Electroencephalography Decoding with Conditional Identification Generator.

Journal: International journal of neural systems
Published Date:

Abstract

Decoding Electroencephalography (EEG) signals are extremely useful for advancing and understanding human-artificial intelligence (AI) interaction systems. Recent advancements in deep neural networks (DNNs) have demonstrated significant promise in this respect due to their ability to model complex nonlinear relationships. However, DNNs face persistent challenges in addressing the inter-person variability inherent in EEG signals, which limits their generalizability. To tackle this limitation, we propose a novel framework that integrates conditional identification information, leveraging the interaction between EEG signals and individual traits to enhance the model's internal representation and improve decoding accuracy.
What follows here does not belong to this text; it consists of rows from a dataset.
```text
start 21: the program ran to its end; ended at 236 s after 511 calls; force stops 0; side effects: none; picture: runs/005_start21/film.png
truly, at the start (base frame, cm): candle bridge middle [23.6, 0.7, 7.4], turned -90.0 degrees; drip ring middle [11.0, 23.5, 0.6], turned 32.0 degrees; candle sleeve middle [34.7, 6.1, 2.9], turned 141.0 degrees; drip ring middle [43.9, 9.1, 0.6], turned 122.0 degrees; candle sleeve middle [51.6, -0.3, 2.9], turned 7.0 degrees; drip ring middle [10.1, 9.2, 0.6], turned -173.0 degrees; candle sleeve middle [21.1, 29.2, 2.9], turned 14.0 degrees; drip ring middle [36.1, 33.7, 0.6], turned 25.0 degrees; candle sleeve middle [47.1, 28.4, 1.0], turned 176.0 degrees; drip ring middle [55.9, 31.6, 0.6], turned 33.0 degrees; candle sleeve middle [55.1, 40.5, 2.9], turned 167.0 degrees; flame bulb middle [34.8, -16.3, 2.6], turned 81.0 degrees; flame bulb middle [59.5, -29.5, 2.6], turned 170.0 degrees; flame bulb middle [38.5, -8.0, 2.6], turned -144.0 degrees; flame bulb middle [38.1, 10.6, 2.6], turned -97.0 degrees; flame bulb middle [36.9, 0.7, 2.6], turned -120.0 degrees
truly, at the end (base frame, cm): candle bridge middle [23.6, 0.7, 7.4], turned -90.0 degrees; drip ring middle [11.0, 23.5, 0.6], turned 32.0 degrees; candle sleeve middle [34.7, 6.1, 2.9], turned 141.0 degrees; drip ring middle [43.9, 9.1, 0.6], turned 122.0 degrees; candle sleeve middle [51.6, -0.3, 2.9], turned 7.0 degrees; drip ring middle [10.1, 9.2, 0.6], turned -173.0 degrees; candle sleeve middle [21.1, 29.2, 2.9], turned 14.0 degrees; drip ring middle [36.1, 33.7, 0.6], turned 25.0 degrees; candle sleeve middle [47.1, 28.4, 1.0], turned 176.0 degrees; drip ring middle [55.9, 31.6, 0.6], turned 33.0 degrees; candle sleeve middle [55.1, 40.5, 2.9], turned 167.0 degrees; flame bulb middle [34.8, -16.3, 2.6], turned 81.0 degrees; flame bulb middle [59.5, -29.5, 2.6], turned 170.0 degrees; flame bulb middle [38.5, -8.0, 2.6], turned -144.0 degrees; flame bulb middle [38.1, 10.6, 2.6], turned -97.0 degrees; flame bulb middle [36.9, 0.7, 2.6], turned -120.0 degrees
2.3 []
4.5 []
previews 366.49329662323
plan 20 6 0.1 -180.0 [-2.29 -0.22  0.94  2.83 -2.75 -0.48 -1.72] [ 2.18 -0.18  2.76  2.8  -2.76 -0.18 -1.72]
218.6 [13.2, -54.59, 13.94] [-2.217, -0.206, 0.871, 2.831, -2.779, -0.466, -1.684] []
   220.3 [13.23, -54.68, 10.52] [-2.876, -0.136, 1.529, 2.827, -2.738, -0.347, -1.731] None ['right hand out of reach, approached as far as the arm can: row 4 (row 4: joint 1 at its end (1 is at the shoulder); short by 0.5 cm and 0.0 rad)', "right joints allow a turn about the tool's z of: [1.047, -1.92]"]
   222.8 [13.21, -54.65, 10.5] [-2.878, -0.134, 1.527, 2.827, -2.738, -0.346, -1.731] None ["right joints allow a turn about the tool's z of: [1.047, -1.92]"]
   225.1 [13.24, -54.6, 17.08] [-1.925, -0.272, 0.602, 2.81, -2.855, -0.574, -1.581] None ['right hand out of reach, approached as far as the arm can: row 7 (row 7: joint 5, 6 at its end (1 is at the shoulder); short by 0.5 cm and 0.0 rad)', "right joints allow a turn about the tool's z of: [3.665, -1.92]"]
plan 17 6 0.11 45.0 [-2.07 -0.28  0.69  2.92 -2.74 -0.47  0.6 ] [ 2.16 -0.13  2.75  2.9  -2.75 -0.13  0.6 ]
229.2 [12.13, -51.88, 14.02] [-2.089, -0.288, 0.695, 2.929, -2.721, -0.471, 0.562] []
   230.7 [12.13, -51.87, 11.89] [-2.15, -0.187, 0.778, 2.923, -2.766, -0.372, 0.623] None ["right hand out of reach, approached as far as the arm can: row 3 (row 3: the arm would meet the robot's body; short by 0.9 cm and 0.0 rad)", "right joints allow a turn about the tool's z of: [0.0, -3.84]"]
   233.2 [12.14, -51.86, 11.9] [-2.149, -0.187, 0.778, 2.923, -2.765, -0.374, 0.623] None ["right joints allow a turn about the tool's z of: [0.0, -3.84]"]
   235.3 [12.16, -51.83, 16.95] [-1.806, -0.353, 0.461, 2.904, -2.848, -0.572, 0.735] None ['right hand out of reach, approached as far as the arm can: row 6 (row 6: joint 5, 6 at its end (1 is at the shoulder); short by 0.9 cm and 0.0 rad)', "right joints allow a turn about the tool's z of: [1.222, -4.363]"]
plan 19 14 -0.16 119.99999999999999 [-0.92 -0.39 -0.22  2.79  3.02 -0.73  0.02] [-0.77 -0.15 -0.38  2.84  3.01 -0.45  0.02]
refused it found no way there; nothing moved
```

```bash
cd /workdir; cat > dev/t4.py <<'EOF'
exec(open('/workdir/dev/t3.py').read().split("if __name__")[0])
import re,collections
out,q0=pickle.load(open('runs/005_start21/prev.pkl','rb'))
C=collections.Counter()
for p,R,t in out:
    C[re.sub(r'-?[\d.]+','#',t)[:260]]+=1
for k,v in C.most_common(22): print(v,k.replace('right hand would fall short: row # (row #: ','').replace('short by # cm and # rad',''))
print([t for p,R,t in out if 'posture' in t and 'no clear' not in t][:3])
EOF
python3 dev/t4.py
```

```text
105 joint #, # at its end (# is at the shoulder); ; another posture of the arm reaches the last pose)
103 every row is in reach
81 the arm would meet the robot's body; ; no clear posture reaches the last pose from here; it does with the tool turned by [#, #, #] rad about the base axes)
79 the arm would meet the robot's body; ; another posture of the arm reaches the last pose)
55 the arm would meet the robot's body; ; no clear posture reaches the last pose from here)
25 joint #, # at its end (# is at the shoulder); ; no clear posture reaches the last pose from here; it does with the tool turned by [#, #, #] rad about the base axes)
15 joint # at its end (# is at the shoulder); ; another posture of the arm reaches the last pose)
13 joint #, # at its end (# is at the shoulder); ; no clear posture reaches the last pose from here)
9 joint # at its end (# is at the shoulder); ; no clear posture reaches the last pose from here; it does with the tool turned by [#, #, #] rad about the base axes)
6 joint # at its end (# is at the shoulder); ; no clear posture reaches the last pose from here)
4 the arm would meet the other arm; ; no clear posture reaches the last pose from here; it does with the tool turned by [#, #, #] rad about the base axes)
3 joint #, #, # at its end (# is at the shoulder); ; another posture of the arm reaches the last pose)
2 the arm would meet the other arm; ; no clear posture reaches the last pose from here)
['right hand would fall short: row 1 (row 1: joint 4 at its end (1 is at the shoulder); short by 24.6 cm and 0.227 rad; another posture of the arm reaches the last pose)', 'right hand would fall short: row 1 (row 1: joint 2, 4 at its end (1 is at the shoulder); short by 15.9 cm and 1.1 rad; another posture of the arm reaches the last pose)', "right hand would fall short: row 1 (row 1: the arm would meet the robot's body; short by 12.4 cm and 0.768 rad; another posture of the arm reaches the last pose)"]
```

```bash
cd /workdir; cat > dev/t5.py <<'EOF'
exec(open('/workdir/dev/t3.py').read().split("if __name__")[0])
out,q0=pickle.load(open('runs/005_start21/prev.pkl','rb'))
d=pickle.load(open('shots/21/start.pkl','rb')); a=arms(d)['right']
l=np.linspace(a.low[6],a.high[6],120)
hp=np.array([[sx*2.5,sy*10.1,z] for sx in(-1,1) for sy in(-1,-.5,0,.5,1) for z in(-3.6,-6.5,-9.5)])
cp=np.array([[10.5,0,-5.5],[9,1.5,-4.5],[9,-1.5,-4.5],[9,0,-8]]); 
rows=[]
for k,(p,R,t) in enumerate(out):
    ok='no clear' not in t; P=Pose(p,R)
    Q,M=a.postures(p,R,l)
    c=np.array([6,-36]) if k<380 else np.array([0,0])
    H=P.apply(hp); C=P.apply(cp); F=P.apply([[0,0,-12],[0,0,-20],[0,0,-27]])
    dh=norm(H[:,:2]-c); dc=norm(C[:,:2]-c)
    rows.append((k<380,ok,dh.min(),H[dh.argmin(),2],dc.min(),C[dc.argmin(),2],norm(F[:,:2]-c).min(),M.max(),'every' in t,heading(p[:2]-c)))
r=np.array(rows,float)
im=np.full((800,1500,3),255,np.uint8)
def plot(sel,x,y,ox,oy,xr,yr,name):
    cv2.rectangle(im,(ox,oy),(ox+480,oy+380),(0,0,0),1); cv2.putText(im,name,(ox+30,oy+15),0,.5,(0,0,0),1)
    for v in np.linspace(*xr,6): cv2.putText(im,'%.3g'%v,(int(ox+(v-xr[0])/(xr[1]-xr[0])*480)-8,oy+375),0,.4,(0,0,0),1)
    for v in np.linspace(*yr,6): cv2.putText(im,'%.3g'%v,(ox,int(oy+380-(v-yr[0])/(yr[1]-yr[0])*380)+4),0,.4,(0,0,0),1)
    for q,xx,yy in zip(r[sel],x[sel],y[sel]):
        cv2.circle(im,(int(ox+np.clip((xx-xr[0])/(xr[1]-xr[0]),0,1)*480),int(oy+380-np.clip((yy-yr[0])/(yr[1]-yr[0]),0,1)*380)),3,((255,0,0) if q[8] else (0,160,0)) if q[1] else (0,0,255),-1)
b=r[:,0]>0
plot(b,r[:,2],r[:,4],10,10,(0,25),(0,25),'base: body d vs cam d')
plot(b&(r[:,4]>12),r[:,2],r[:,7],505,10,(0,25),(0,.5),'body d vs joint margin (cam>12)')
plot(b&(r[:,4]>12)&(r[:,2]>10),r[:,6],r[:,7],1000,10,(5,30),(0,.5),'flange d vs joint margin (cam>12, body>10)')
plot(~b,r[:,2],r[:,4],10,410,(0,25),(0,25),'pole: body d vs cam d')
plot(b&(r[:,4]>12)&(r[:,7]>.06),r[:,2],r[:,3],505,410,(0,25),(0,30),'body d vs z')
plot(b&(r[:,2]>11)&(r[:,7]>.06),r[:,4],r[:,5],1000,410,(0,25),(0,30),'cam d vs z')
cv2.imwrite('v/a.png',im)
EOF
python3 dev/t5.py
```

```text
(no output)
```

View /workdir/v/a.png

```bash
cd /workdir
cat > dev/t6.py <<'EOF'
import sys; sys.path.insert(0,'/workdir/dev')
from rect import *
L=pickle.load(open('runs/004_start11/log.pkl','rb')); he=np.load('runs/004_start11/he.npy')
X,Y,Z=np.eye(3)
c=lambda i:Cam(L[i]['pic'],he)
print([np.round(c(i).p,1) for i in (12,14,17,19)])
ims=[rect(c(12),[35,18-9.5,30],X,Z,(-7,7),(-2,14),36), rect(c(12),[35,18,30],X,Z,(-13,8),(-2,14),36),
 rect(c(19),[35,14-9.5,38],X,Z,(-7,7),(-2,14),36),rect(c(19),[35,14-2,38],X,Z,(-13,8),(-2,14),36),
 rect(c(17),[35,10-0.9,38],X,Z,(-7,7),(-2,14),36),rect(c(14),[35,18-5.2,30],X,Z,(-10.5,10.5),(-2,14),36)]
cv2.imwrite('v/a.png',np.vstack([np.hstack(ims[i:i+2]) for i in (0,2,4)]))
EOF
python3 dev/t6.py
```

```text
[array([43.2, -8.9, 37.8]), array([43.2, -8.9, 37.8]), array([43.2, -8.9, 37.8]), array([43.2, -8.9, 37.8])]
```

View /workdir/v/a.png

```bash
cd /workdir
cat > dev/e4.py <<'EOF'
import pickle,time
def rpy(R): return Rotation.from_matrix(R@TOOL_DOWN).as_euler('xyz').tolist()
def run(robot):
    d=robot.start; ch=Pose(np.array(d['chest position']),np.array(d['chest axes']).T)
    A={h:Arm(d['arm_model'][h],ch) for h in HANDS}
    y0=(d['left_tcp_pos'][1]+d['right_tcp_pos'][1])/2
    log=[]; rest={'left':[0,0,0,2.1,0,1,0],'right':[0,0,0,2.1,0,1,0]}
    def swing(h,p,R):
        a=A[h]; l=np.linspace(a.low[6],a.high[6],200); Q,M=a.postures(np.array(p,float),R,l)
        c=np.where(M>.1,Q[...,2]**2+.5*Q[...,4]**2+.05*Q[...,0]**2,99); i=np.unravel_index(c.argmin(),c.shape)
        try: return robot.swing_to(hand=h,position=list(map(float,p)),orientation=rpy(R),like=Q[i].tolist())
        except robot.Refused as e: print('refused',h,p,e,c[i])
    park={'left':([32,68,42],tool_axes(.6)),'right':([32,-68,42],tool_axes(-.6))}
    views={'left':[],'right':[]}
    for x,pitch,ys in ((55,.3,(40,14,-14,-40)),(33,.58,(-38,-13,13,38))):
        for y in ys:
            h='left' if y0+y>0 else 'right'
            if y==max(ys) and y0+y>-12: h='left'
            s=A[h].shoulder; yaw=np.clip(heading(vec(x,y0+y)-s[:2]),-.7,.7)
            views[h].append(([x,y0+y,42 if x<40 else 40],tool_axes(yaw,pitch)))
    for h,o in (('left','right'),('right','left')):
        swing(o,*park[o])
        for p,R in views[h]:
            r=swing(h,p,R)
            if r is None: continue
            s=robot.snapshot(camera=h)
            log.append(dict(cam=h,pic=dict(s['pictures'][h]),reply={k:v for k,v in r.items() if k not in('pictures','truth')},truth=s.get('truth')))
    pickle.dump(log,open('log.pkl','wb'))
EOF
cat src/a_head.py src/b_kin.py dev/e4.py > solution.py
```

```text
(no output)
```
Building on this foundation, we further introduce a privacy-preserving conditional information generator - a generative model that derives embedding knowledge directly from raw EEG signals. This approach eliminates the need for personal identification via individual tests, ensuring both efficiency and privacy. Experimental evaluations conducted on WithMe dataset confirm that this framework outperforms baseline network architectures. Notably, our approach achieves substantial improvements in decoding accuracy for both familiar and unseen subjects, paving the way for efficient, robust, and privacy-conscious human-computer interface systems.

Authors

  • Pengfei Sun
    Department of Information Technology, WAVES Research Group, Ghent University, Gent, Belgium.
  • Jorg De Winne
    Department of Information Technology, Ghent University Gent, Belgium.
  • Malu Zhang
    Department of Computer Science and Engineering, University of Electronic Science and Technology of China, 611731, Chengdu, Sichuan, China.
  • Paul Devos
    WAVES Research Group, Department of Information Technology, Ghent University, 4 Technologiepark 126, Zwijnaarde, 9052 Ghent, Belgium.
  • Dick Botteldooren
    WAVES Research Group, Faculty of Engineering and Architecture, Ghent University, Technologiepark 126, 9052 Gent, Belgium.